His head injury left him with a speech impediment for the rest of his life and other neurological damage that left him pretty much a very young stroke victim. His legs were broken so badly that there was talk about amputating one or both, but they ended up reassembling him with pins and rods so that he could hobble around on his own. Of course, he was no longer a musician. You have to be able to flex everything in your legs and feet to operate a high hat and kick drum and the rest of his coordination and strength wasn’t up to handling the sticks. So, he’s mostly just been a barfly for the last 40 years, luckily he had a significant inheritance to cover his expenses and to provide him with shelter. Like Regis and my father, my friend (and several of his friends over the next few years) proved that it isn’t true that “anybody can ride a motorcycle.”

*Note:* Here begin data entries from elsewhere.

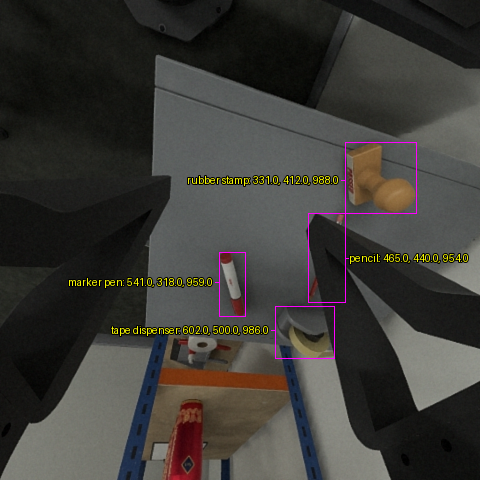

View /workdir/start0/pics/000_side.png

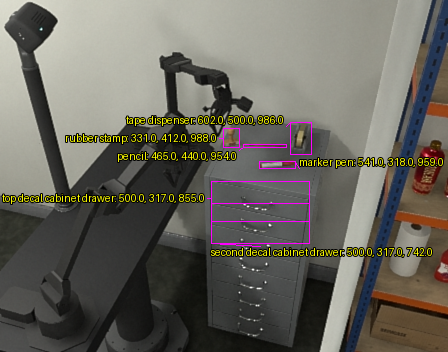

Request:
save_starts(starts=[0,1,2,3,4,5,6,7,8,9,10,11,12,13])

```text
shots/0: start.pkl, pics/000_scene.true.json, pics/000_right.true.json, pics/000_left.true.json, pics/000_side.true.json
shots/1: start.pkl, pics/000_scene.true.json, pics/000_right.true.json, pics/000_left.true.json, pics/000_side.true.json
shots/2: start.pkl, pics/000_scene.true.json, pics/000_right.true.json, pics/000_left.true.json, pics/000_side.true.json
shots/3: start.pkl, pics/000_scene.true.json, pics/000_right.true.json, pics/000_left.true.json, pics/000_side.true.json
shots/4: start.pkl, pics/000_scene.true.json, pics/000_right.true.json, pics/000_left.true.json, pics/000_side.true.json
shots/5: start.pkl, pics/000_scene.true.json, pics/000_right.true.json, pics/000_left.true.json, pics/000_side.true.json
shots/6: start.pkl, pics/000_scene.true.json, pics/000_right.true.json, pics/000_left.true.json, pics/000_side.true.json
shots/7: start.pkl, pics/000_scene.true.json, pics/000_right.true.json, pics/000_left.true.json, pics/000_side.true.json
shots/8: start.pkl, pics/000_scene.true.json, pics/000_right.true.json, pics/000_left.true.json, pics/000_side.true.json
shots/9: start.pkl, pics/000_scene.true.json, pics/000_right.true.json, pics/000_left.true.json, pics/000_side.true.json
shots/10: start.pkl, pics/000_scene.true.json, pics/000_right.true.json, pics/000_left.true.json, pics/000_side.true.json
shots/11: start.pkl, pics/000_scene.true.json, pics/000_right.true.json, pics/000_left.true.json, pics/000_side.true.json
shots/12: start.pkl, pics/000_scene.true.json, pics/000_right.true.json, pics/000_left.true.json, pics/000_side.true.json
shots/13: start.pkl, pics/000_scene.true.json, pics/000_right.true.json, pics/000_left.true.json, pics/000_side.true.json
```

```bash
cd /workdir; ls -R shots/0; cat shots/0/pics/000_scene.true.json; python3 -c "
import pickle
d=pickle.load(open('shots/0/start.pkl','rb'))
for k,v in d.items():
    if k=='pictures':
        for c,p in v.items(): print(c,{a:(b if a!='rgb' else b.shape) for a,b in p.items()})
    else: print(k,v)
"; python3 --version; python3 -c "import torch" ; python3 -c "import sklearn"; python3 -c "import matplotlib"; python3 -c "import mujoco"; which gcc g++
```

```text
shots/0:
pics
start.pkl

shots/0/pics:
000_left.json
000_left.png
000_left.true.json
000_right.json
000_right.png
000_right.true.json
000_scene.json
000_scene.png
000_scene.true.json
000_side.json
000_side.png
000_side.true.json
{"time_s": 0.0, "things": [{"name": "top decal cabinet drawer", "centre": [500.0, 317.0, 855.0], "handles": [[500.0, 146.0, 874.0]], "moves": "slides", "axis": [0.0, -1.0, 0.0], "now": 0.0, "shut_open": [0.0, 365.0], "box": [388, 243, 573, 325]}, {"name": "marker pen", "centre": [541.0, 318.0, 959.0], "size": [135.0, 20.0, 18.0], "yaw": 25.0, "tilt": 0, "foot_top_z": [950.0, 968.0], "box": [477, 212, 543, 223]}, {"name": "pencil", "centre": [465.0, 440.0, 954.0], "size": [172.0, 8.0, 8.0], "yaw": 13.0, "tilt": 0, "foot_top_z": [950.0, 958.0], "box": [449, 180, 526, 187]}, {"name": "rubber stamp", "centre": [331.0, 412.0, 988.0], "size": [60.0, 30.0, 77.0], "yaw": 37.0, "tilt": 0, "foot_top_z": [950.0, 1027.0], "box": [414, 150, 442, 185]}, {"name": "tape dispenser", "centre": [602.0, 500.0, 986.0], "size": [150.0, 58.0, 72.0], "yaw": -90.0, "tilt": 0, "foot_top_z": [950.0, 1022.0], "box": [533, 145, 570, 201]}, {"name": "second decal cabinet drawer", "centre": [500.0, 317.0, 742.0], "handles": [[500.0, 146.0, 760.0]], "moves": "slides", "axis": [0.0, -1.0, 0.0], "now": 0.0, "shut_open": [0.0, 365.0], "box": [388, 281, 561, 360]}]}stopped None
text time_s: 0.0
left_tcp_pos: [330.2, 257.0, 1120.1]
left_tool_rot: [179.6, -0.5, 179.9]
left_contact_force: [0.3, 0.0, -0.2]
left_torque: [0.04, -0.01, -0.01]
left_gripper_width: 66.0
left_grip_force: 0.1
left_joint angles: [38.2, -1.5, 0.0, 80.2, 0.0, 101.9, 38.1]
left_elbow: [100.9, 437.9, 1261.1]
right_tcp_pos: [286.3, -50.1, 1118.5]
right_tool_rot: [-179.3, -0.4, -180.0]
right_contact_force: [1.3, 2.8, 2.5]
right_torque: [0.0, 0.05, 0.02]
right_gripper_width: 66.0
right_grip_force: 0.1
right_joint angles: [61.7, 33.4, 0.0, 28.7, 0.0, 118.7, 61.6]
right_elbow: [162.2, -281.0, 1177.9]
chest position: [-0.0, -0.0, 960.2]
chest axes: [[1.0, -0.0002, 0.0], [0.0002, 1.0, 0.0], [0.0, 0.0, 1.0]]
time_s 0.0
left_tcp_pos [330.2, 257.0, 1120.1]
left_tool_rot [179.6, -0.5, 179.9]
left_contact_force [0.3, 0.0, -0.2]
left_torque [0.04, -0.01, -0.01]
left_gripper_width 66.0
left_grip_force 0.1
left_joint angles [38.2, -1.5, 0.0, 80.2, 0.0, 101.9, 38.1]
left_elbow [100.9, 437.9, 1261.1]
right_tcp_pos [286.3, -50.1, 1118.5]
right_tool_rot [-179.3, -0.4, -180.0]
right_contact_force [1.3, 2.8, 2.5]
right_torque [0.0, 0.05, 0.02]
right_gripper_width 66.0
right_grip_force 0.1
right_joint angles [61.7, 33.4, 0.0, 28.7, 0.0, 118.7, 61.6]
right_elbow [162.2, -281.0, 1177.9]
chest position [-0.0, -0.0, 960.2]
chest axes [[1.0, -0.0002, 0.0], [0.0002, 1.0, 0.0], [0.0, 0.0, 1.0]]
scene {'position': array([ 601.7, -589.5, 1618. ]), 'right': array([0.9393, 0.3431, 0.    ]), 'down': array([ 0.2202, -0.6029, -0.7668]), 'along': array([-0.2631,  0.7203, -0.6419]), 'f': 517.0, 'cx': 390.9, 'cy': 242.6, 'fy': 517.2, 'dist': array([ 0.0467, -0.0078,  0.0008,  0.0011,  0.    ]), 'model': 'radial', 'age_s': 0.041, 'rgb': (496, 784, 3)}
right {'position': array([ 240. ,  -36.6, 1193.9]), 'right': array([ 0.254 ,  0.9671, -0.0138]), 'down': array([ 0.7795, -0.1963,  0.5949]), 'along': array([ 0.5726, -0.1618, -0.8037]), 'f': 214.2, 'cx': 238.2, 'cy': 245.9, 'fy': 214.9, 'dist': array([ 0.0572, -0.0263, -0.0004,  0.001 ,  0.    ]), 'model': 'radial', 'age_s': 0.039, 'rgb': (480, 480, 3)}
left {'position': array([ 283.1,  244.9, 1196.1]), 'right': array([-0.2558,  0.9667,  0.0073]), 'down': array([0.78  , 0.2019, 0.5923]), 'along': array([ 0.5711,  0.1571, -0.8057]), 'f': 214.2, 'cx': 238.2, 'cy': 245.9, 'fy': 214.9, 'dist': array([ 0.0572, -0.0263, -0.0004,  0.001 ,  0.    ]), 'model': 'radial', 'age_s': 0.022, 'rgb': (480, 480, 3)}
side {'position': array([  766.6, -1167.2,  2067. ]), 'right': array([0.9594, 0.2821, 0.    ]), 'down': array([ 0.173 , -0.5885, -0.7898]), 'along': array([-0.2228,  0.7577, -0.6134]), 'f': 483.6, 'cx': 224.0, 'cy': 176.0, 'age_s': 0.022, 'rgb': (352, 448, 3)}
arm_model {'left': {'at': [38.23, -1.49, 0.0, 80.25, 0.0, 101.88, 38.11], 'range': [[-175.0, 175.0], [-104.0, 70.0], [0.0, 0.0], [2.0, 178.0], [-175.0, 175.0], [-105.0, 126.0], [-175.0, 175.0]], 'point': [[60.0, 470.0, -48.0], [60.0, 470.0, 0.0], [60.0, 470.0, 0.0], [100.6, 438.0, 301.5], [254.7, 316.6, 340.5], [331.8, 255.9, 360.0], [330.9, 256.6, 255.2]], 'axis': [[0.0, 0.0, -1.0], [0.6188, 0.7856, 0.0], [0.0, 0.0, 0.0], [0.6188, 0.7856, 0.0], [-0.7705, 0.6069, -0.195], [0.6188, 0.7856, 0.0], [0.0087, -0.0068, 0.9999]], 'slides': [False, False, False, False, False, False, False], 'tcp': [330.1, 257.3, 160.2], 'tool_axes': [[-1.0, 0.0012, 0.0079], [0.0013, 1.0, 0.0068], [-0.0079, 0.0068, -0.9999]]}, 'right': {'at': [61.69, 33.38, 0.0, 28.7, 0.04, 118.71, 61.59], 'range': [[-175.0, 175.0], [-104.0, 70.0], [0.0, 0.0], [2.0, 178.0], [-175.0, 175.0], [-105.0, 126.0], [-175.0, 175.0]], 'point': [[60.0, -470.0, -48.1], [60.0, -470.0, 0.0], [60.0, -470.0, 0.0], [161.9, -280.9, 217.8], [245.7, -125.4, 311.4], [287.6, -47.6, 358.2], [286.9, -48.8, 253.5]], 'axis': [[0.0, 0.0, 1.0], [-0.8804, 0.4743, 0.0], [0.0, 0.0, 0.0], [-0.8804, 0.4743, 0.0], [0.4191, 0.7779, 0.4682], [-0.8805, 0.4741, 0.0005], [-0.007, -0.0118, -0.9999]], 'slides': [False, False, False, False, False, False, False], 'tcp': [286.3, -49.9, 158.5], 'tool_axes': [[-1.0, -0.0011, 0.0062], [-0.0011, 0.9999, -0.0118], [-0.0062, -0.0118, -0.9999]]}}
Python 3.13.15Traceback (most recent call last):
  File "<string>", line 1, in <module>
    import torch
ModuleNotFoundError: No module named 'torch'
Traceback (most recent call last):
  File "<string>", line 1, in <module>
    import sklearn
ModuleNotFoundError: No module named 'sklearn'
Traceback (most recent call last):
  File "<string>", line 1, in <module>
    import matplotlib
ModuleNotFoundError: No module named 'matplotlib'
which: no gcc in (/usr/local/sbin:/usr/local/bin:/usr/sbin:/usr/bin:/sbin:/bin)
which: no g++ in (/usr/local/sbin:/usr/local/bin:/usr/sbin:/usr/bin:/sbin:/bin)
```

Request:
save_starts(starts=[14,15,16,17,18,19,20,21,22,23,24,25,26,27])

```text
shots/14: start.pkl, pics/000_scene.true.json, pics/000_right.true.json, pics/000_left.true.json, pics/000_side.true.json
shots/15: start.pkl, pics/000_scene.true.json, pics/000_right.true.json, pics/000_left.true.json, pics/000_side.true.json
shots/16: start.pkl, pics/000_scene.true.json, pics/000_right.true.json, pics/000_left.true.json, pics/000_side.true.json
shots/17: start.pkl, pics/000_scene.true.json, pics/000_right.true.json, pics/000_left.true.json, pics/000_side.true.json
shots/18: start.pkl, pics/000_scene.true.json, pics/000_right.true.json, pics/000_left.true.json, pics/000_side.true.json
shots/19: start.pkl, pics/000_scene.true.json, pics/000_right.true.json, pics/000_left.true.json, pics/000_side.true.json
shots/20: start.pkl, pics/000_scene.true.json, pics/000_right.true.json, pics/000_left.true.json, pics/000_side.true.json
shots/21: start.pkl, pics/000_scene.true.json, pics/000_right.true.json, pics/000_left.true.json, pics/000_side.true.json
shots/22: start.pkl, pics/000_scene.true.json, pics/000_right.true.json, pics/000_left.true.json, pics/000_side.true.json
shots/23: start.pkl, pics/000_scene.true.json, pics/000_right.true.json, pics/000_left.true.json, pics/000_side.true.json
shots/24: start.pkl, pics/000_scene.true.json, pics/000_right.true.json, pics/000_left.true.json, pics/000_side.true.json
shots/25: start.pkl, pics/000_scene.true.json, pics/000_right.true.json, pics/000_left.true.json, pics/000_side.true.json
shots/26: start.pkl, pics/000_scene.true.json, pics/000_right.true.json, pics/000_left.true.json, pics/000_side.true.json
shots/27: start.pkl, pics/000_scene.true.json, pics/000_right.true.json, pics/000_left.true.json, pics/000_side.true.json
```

The industry, of course, has a vested interest in convincing as many people as possible that they belong on an expensive motorcycle that will enhance their lifestyle and self-image. Unfortunately, the so-called “motorcycle safety” industry is usually directly connected to the manufacturers (MIC/MSF, for example) and their vested interests are all about “putting butts on seats” with minimal interference from actual safety concerns. Thanks to them and their efforts, goofballs like David Letterman are deluded into believing the hype and imagining "that anybody can ride a scooter."